Where uncontradieted expert testimony is provided with an adequate foundation, the trier of fact may not simply pick and choose among the experts’ opinions, accepting some and rejecting others according to his own personal views. Our cases are “not authority for disregarding expert testimony. It must be considered with the other evidence, not arbitrarily rejected.” And the trial court’s opinions, however strongly held, are not evidence in the case. To begin with, judges are not experts in the behavioral sciences, trained in the diagnosis of mental diseases and defects and in predicting their effects upon human behavior. But even if they were, this fact would not justify decision on the basis of those opinions. The Supreme Court has recently reiterated the “elementary” requirement of due process that “the decision maker’s conclusion * * * must rest solely on the legal rules and evidence adduced at the hearing.” Decision on the basis of the trial court’s personal opinions, no matter how well founded, would deny the litigant this right, as well as the right to cross-examination and to an impartial decision maker.
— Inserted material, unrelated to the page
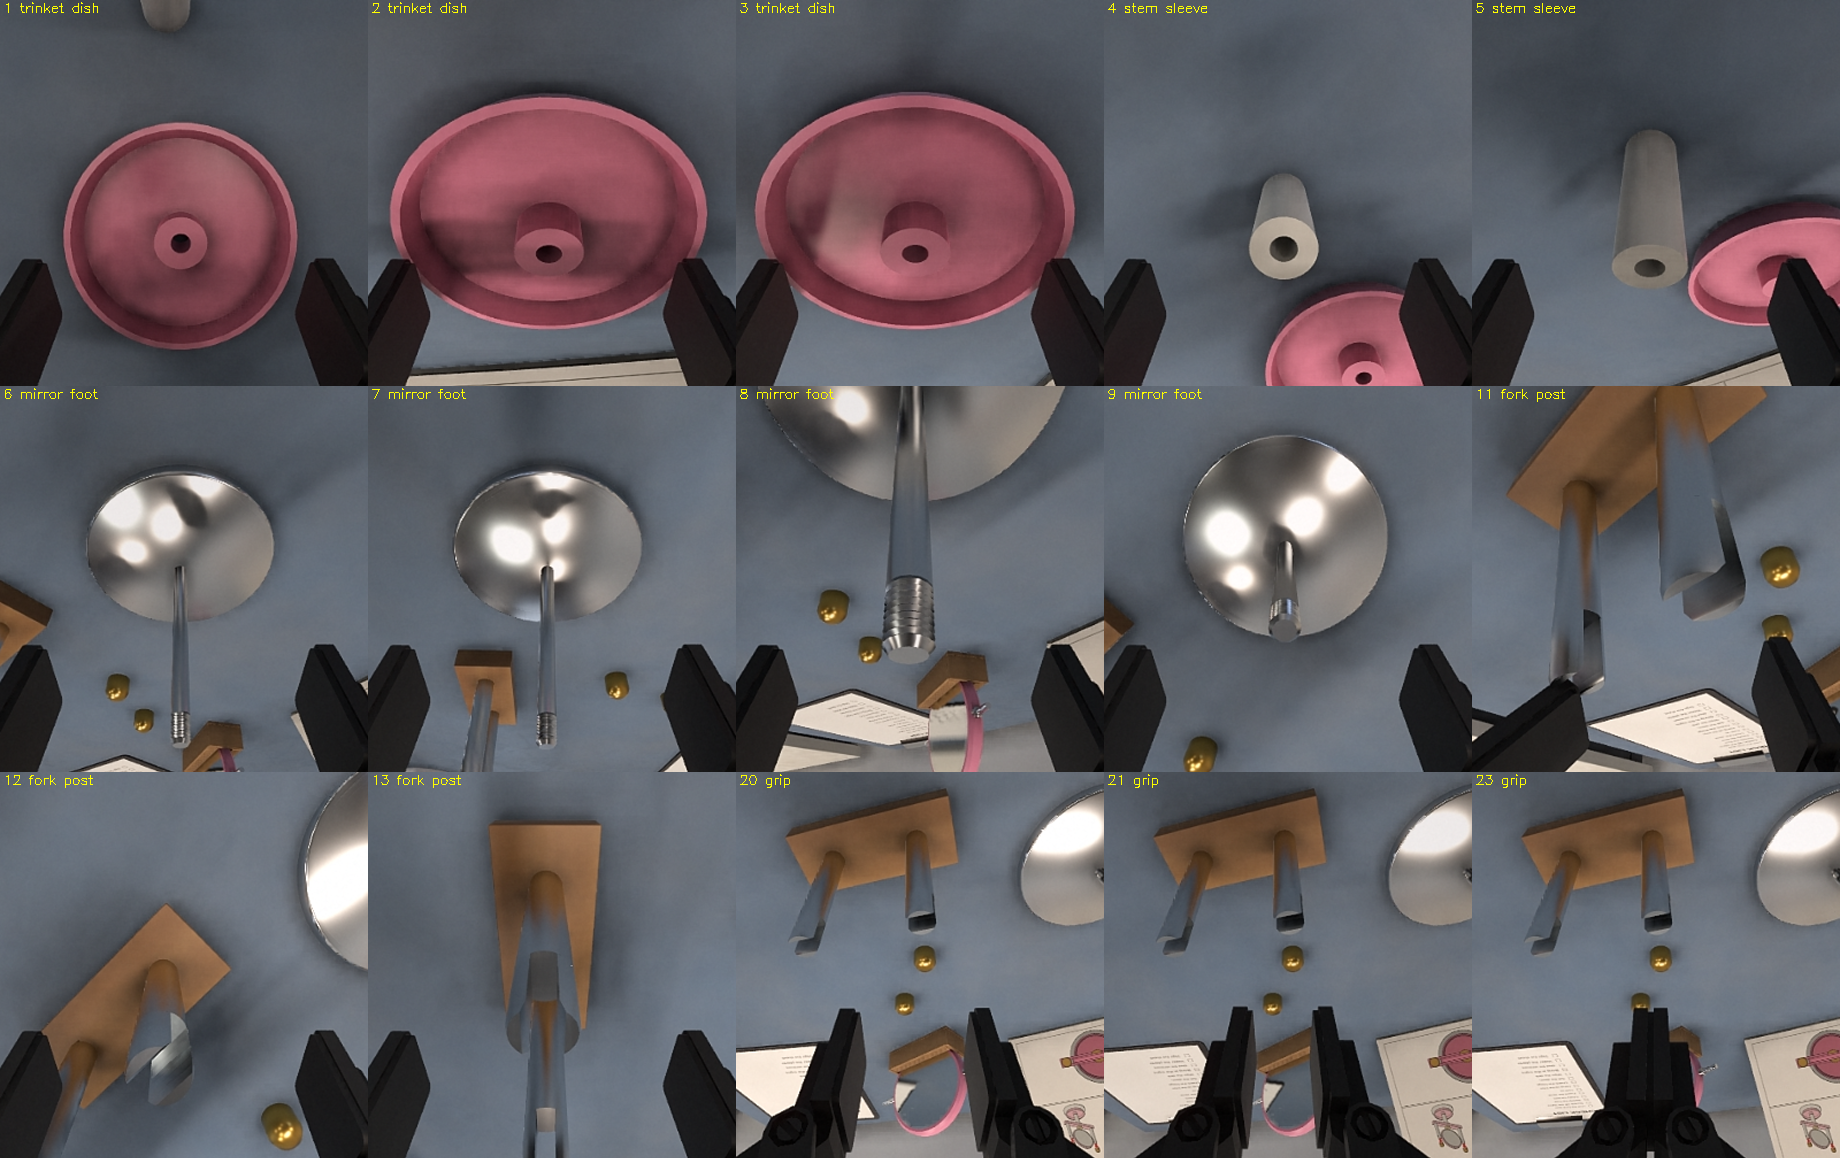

In short, the point of requiring judicial supervision of the release of patients hospitalized following acquittal of crime by reason of insanity is to protect the patient and the public by insuring that statutory standards for release are not subverted by allowing the ultimate determination to be made according to the individual, subjective standards of the hospital staff. This judicial supervision, however, does not entitle the trial court to substitute its own opinions for uncontradieted expert testimony. Determination of the patient’s present mental condition, and of the behavior in which he may be expected to engage if released, must be made on the basis of the expert testimony in the record. Given the facts established by that testimony, including of course the necessary resolution of any relevant conflicts, the function of the trial court is to determine if these facts measure up to the statutory standards for release.